For example, the MPI-Reduce interface is a many-to-one type collective communication interface. The MPI-Reduce interface is used to enable a process to receive a plurality of messages from a plurality of processes, and send a message sum to all processes in the communicator after summing up the plurality of messages and the messages of the process. An input parameter of the MPI-Reduce interface includes, for example, parameters such as address information for storing a message sum, a message identifier, a root process identifier, and a communicator identifier. Specifically, the process P0 in FIG. 1 may invoke an MPI-Reduce interface to obtain a plurality of messages from a plurality of processes (for example, P0 to Pj) in the communicator, sum up the plurality of messages, and send a message sum to P1 to Pj respectively. The CPU in the computing node C0 may execute the MPI-Reduce interface, match packets received from the processes P1 to Pj with invocation of the Recv interface in the computing node C0, and after the matching succeeds, sum up a plurality of messages in the plurality of received packets and a message of the process P0, generate a plurality of packets that are sent to the processes P1 to Pj, and send the plurality of packets to the processes P1 to Pj respectively, to send the message sum to the processes.

It can be seen from the foregoing process that, in a process of inter-process communication, a CPU of a computing node needs to perform a plurality of operations, such as generating a packet, receiving a packet, matching a packet, and computing a received message. In this way, frequent inter-process communication occupies a large quantity of CPU resources, and running efficiency of the computing node is reduced.

Embodiments of this application provide an inter-process communication solution. A message processing unit (Message Processing Unit, MPU) is disposed in a computing node, and an MPU processes inter-process communication in a node and inter-process communication between nodes, thereby saving CPU resources of the computing node and improving computing efficiency of the computing node.

FIG. 2 is a schematic structural diagram of a computing node according to an embodiment of this application. As shown in FIG. 2, using a computing node C0 as an example, the computing node C0 may include a CPU 21, an MPU 22, a memory access device 23, and a network device 24. The CPU 21 includes a plurality of processor cores (cores), for example, a core cr0, a core cr1, . . . , and a core crn. The CPU 21 runs a plurality of processes via the plurality of cores, so that the plurality of processes can be run in parallel. It may be understood that although FIG. 2 shows a single CPU, in practice, the computing node may include a plurality of CPUs, each CPU may include a plurality of processor cores, and the plurality of processor cores in the plurality of CPUs may run a plurality of processes in parallel. The method provided in embodiments of this application is also applicable to communication between a plurality of processes that are run by different CPUs in a computing node. In an implementation, the MPU 22 may include an application specific integrated circuit chip (Application Specific Integrated Circuit, ASIC) or a field programmable gate array chip (Field Programmable Gate Array, FPGA), and perform inter-process communication by running of the ASIC chip or the FPGA chip. In another implementation, the MPU 22 may include a microcontroller unit (Microcontroller Unit, MCU) and a storage unit, and the MCU executes code stored in the storage unit to perform inter-process communication. In the following, a component configured to store data in the MPU 22 are collectively referred to as a storage unit. The MPU 22 may include a scheduling unit 221 and a bilateral communication unit 222 through division based on functions. The scheduling unit 221 and the bilateral communication unit 222 are described in detail below.
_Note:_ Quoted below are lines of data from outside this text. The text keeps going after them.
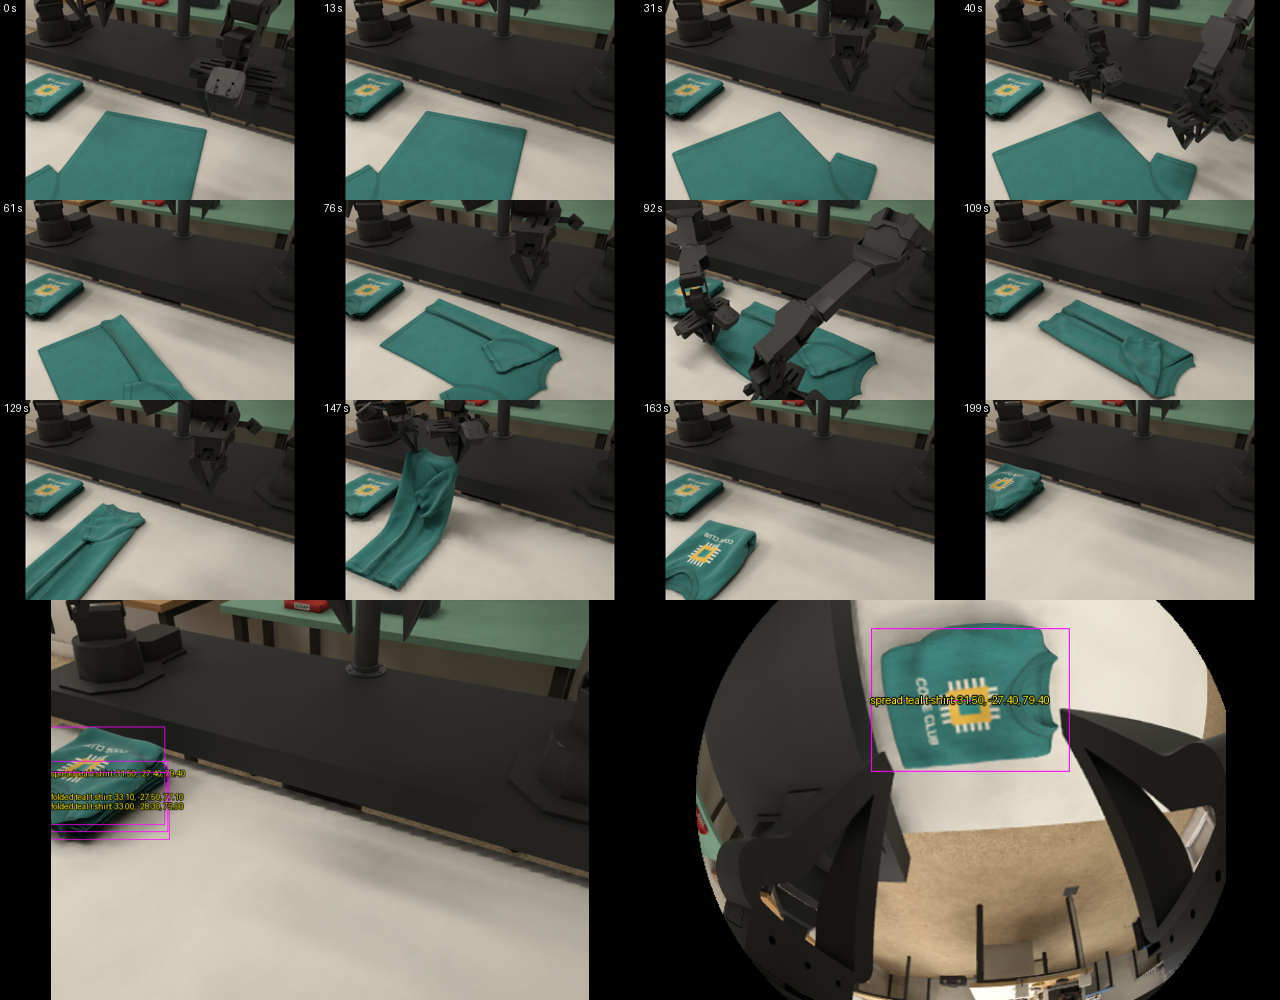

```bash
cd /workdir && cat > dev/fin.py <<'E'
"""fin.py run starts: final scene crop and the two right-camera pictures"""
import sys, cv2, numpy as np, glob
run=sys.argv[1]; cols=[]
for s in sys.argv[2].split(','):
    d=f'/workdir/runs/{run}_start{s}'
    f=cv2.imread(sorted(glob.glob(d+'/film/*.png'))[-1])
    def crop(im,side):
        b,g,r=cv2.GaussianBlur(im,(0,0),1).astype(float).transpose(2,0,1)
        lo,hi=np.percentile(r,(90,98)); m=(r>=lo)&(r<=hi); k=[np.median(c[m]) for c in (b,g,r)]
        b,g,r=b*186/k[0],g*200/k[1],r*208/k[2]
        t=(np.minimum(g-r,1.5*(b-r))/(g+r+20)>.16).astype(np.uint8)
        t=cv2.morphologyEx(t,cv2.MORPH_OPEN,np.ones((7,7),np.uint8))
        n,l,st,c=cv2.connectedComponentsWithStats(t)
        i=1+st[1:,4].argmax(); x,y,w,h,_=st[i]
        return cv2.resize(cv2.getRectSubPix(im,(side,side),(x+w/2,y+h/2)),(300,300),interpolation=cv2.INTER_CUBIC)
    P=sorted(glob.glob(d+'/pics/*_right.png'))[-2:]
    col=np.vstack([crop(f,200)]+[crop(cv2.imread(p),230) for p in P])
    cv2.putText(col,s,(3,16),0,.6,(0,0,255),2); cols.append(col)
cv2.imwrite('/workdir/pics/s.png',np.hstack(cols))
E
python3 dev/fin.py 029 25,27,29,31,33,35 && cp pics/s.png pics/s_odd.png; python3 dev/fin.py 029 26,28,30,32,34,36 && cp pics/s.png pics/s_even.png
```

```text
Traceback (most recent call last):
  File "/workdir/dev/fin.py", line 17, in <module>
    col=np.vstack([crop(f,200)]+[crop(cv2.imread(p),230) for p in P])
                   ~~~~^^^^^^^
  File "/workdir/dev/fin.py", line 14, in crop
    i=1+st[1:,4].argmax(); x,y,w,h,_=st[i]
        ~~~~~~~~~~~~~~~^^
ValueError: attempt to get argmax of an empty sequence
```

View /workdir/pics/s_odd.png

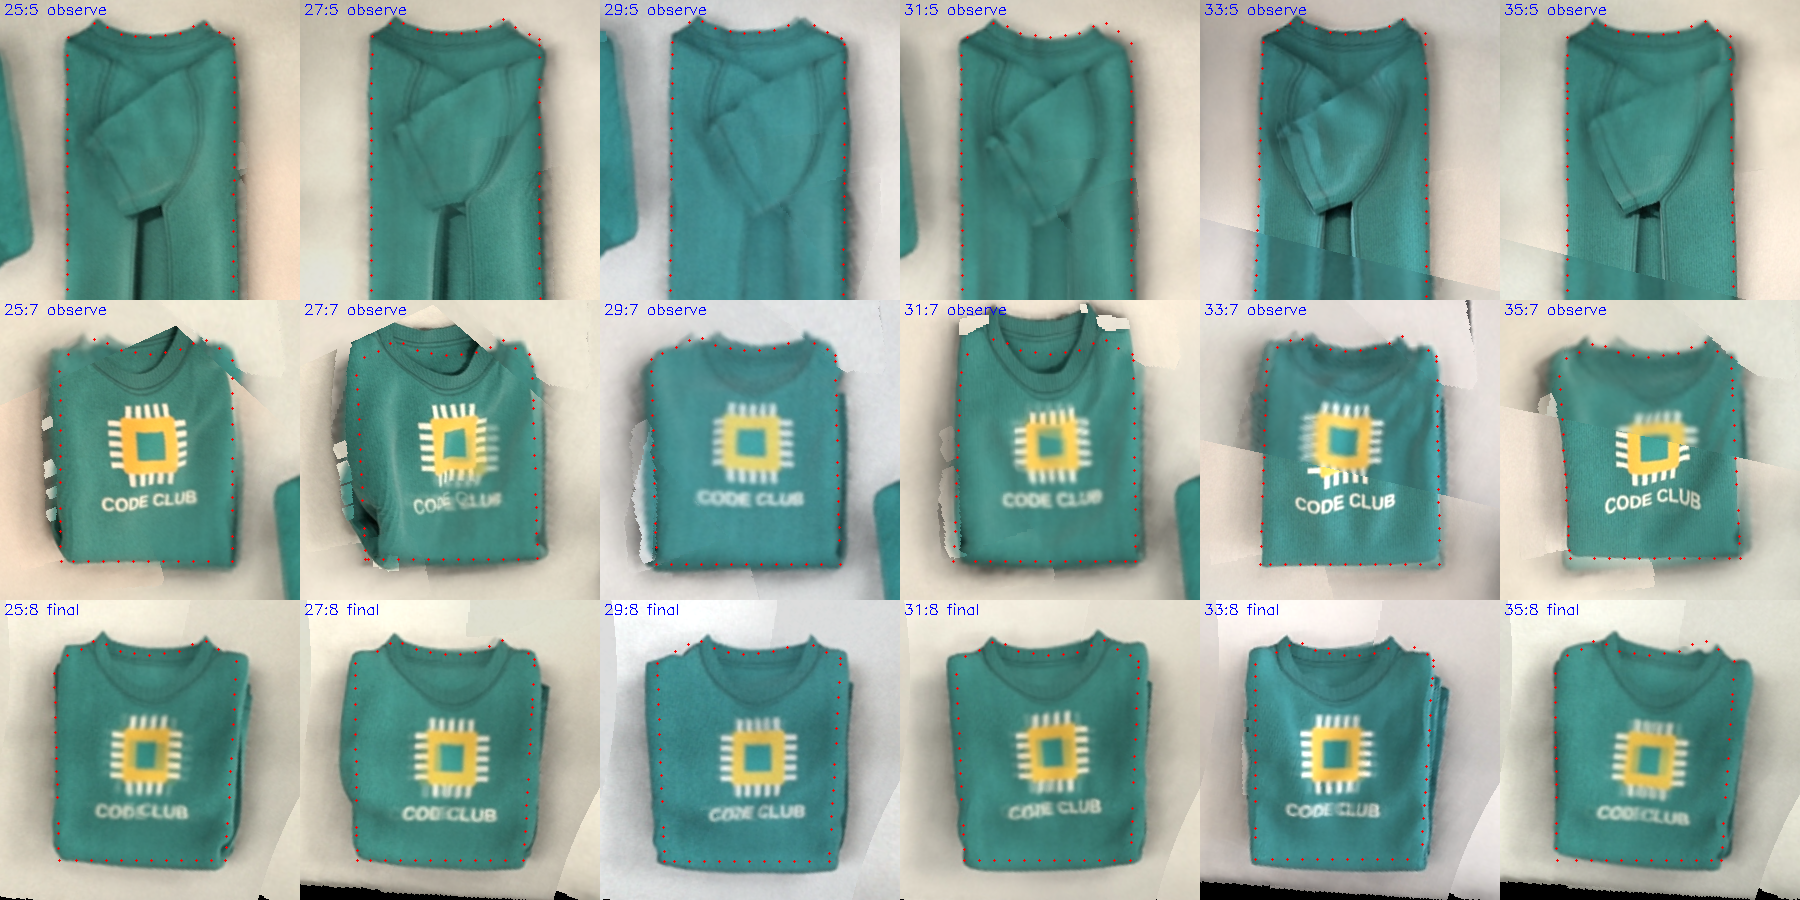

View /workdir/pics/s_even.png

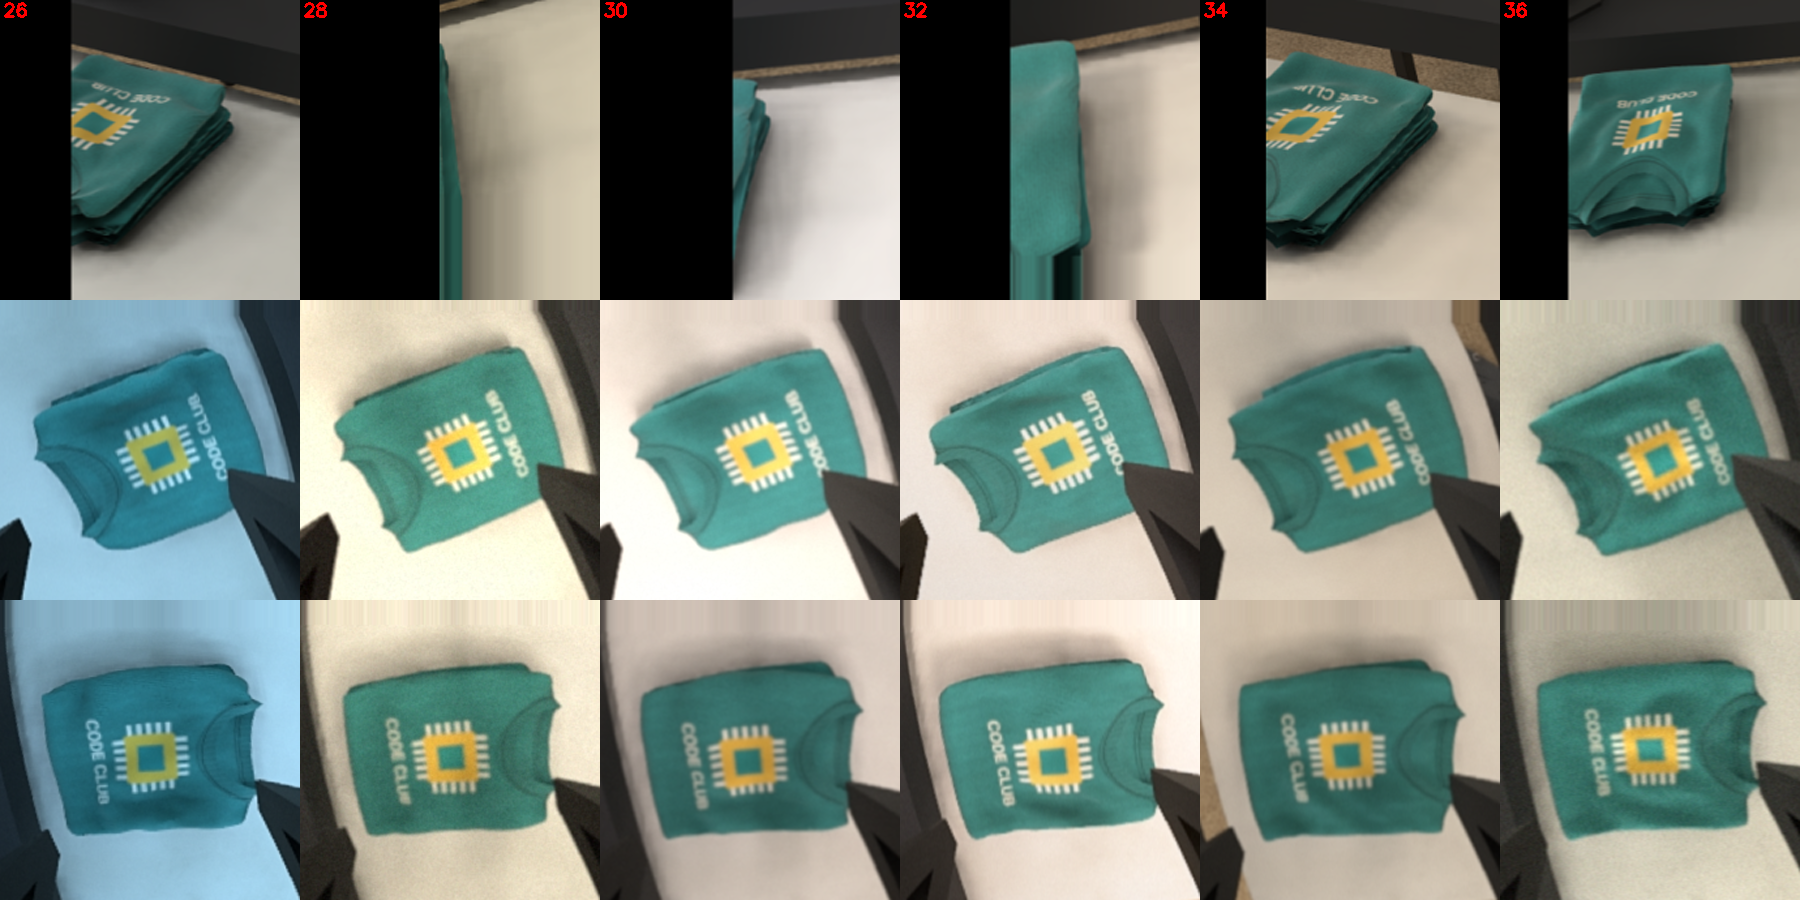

The memory access device 23 shown in FIG. 2 may store or read data in a memory. In some implementations, the memory access device 23 may further have a simple computing capability. For example, the memory access device 23 may be a local direct memory access (Local Direct Memory Access, LDMA) device. The LDMA device is a hardware control circuit for storing and reading data to a memory, and is a dedicated processor for implementing direct data transmission. The LDMA device may send a bus request signal to the CPU, to take over control of the bus, enter a DMA operation manner, send address information, and perform addressing on the memory, to store or read data to the memory.

The network device shown in FIG. 2 is, for example, a remote direct memory access (Remote Direct Memory Access, RDMA) device, and may specifically include an RDMA-aware network interface controller (RDMA-aware Network Interface Controller, RNIC) and the like. The RDMA is a technology for directly performing remote memory access, and can directly migrate data from a computing node to a memory of another remote computing node, thereby reducing consumption of a CPU in a data transmission process.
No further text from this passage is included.